In various embodiments, the video system 30 may communicate the resultant de-hazed RGB image on the display device 40 or save it to a memory or external storage device for later recall or further processing. Although the operation of FIG. 7 is described with respect to an RGB image, it will be understood that the disclosed operation can be applied to other color spaces as well.



FIGS. 8-10 show an example result of the methods described in the previous sections. FIG. 8 shows an image 800 with smoke captured during a surgical procedure using the endoscope system 1. For example, during an endoscopic procedure, a surgeon may cut tissue 804 with an electrosurgical instrument 802. During this cutting smoke 806 may be generated. This smoke 806 would be captured in the image 800.



FIG. 9 shows a de-hazed image 900, where the image 800 from FIG. 8 was de-hazed was based on a constant atmospheric light value. The image 1000, still somewhat obscured by smoke 806, may include an electrosurgical instrument 802 and tissue 804. For example, in a case where a constant atmospheric light value A was used instead of the atmospheric light matrix A being estimated by the formula used in step 506.

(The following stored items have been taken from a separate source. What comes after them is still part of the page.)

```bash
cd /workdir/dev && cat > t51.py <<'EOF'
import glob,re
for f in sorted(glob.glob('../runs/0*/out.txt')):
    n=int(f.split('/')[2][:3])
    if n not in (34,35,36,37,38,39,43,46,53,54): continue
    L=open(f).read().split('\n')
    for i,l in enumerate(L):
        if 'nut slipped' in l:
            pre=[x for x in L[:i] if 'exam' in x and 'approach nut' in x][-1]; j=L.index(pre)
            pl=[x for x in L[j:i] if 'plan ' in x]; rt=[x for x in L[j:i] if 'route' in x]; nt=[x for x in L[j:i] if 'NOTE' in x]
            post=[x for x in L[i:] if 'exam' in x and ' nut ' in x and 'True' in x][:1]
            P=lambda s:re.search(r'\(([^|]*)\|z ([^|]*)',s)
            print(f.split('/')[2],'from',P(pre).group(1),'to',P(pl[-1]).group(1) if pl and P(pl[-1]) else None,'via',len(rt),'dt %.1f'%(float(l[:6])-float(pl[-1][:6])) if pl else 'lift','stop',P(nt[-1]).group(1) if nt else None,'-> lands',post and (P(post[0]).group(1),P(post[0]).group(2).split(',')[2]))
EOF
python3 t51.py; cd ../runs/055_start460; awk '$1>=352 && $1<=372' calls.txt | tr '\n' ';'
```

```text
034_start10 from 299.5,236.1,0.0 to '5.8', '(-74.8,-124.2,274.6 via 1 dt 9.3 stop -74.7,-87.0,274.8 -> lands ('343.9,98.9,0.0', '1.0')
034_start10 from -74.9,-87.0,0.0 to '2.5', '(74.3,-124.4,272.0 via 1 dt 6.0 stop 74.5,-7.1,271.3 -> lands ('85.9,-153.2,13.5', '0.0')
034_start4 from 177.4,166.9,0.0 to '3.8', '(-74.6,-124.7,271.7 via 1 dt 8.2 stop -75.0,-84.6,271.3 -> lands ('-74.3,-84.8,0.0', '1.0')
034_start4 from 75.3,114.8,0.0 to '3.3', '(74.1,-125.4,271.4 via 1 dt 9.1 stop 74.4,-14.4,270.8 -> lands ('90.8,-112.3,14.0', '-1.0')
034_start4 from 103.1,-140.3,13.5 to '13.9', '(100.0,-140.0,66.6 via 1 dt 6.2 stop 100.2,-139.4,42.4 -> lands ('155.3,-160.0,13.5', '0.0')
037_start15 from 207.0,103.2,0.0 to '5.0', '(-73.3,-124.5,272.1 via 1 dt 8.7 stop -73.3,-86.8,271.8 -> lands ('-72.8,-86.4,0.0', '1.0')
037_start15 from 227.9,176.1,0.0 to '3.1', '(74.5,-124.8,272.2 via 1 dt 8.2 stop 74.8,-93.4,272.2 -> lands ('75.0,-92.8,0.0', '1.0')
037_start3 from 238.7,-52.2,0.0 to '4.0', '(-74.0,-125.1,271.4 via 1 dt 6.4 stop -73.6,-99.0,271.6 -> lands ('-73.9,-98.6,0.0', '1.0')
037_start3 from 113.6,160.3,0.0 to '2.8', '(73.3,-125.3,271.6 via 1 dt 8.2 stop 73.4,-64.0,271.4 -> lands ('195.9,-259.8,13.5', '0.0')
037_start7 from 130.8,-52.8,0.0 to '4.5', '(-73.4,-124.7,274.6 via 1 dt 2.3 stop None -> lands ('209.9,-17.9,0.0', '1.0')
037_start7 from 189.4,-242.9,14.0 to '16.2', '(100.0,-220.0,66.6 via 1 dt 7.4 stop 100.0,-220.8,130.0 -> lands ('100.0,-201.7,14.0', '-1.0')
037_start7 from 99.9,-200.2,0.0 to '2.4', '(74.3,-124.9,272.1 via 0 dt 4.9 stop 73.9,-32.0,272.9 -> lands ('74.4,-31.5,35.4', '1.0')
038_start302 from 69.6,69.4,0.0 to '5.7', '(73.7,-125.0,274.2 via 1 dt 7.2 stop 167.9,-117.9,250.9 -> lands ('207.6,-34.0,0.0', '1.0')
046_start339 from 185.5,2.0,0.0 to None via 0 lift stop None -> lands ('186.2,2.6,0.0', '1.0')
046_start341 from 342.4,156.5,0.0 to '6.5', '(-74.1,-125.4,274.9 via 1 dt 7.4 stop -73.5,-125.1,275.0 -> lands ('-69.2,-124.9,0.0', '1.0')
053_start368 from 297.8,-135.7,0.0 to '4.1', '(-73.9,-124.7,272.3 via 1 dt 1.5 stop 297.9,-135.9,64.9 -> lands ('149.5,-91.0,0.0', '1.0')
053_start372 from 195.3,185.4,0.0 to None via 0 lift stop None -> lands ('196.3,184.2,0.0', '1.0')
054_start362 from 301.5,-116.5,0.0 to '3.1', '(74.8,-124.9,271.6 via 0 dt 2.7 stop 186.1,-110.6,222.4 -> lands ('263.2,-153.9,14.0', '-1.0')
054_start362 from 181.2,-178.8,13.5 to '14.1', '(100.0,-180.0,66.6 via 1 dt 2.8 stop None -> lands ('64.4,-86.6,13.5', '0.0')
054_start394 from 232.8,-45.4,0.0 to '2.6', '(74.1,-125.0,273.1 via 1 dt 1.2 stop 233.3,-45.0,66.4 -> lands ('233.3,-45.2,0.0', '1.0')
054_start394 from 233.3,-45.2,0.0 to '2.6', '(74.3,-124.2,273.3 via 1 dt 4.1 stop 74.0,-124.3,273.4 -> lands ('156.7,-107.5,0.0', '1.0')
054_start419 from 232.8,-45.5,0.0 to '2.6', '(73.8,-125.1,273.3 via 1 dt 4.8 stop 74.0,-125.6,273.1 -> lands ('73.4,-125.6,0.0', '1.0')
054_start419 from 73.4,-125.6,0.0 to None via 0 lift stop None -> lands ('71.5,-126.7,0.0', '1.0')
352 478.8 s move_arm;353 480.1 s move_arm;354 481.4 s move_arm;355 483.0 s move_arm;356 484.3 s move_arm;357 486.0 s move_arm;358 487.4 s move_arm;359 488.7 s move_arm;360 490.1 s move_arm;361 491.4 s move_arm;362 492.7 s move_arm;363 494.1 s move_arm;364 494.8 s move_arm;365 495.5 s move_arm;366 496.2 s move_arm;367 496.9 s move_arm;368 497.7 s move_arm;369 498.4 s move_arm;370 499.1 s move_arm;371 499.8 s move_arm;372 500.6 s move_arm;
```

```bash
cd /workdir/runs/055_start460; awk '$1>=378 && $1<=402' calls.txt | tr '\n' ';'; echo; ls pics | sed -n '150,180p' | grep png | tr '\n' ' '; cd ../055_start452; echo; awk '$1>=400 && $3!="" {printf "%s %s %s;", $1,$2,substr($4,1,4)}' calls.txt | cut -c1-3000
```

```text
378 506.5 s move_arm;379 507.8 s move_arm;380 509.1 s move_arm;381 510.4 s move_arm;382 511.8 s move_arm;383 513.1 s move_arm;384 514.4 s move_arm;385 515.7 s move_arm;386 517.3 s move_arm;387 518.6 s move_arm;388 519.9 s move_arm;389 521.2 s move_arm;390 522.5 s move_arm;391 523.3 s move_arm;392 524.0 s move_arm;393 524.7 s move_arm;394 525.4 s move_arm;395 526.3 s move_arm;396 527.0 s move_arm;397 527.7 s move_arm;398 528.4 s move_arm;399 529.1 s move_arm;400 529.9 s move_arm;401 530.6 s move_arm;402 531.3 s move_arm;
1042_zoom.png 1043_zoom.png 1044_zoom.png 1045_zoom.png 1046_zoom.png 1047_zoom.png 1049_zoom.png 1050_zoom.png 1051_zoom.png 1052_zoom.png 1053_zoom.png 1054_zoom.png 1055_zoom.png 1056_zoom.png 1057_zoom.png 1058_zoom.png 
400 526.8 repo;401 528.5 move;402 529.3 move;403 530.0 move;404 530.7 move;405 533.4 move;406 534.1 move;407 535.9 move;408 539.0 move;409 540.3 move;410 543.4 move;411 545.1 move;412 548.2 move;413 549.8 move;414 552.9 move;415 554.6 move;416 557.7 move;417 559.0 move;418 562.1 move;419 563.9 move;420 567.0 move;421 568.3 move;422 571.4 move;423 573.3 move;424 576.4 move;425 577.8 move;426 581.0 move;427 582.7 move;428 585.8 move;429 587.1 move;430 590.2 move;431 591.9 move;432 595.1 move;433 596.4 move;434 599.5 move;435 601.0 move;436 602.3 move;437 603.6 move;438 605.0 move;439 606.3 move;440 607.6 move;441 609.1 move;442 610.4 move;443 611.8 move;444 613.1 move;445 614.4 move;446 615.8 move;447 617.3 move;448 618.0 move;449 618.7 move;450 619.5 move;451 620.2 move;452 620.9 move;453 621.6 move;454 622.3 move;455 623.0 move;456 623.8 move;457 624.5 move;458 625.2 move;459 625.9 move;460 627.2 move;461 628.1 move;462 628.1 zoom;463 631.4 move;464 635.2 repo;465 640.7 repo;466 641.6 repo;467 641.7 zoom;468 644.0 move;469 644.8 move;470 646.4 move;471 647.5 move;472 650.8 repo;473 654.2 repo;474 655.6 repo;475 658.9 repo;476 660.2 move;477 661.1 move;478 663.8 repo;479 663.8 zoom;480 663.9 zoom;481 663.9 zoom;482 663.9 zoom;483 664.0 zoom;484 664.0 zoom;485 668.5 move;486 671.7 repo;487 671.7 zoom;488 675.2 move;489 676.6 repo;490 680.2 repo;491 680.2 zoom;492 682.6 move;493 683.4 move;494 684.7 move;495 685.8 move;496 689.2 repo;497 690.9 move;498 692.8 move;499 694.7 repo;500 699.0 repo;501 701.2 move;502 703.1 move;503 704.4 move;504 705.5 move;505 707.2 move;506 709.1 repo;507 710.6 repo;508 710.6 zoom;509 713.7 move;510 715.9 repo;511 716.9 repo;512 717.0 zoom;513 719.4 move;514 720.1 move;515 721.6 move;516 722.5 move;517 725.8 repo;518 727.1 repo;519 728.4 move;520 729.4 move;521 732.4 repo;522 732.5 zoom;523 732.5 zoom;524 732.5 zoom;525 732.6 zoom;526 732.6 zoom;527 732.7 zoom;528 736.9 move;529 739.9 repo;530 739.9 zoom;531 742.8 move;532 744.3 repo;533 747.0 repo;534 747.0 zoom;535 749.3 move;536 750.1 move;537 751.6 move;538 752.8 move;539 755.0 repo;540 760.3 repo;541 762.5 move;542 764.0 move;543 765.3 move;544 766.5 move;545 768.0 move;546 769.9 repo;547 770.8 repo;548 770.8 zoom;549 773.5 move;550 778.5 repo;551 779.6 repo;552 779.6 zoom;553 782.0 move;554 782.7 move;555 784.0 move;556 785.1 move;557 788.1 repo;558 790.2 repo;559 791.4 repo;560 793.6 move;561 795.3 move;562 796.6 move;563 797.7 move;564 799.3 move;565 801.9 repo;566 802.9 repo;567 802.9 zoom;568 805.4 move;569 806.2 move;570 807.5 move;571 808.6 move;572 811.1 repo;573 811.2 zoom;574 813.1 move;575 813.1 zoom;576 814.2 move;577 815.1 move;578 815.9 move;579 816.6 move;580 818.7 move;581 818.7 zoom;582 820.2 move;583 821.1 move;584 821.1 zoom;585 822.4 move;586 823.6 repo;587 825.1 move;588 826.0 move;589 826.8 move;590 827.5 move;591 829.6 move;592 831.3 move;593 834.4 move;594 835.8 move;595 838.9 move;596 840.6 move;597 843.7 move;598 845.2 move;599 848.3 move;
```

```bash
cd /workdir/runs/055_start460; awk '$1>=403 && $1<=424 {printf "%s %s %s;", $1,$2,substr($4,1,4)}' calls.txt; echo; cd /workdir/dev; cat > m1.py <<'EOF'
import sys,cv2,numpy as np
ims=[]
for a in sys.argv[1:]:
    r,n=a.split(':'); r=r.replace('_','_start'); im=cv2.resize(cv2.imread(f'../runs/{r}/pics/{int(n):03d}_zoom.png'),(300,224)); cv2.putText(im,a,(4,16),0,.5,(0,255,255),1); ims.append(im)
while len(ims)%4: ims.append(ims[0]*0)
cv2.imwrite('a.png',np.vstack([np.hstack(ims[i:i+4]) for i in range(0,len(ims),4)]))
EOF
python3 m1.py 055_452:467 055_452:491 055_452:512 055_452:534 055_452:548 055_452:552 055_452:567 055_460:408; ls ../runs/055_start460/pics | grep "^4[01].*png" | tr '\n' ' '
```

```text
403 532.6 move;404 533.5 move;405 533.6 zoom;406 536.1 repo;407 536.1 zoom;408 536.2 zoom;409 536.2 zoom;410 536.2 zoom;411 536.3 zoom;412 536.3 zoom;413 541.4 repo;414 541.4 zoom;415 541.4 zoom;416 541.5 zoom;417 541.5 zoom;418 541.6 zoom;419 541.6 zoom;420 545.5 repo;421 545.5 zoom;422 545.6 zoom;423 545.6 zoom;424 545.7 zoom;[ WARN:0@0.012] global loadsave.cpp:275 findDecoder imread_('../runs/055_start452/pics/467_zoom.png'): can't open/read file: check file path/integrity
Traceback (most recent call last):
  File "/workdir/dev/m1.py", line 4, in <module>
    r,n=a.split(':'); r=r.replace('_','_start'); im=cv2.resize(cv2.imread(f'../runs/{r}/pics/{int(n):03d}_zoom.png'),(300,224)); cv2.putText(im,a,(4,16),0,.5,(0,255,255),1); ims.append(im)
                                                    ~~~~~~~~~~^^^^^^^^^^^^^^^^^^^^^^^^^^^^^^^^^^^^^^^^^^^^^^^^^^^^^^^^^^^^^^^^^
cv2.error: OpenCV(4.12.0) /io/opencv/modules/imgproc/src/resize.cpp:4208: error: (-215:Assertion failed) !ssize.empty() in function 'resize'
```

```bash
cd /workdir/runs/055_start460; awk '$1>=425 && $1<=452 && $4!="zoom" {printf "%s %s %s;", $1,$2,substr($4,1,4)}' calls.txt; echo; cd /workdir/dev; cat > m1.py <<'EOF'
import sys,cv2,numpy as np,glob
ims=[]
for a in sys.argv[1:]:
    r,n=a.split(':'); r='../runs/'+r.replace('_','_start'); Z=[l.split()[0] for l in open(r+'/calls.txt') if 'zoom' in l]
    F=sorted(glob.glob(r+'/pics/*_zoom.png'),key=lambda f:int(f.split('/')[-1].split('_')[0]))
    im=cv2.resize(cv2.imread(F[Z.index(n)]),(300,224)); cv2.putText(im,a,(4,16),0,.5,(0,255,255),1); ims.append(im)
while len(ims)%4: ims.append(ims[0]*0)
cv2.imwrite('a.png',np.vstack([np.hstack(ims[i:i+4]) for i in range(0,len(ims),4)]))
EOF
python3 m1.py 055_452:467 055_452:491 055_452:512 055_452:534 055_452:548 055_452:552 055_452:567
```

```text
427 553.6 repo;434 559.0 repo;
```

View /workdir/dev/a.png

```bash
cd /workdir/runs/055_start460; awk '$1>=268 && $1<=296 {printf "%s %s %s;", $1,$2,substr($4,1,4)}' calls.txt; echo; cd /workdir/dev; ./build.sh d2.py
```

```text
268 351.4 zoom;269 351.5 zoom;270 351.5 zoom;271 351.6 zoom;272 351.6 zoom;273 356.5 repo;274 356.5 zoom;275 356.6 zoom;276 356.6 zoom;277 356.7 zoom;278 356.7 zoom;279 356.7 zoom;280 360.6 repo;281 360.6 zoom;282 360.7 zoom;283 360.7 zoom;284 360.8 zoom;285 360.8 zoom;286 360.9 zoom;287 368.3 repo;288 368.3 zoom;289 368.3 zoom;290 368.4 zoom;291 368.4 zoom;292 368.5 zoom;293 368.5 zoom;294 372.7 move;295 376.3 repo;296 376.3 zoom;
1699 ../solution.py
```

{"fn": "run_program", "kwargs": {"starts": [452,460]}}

FIG. 10 shows a de-hazed RGB image 1000, de-hazed using the method of FIGS. 5 and 7, as described herein. The de-hazed RGB image 1000 may include an electrosurgical instrument 802 and tissue 804. The method may start with the capture of the image 800 of FIG. 8 during a surgical procedure, as in step 502 using the endoscopic system 1. For example, the image may be approximately 20×20 pixels. Next, the video system 30 determines the dark channel matrix of the image as in step 504. For example, the size of the pixel area Ω(x) may be set to approximately 3×3 pixels.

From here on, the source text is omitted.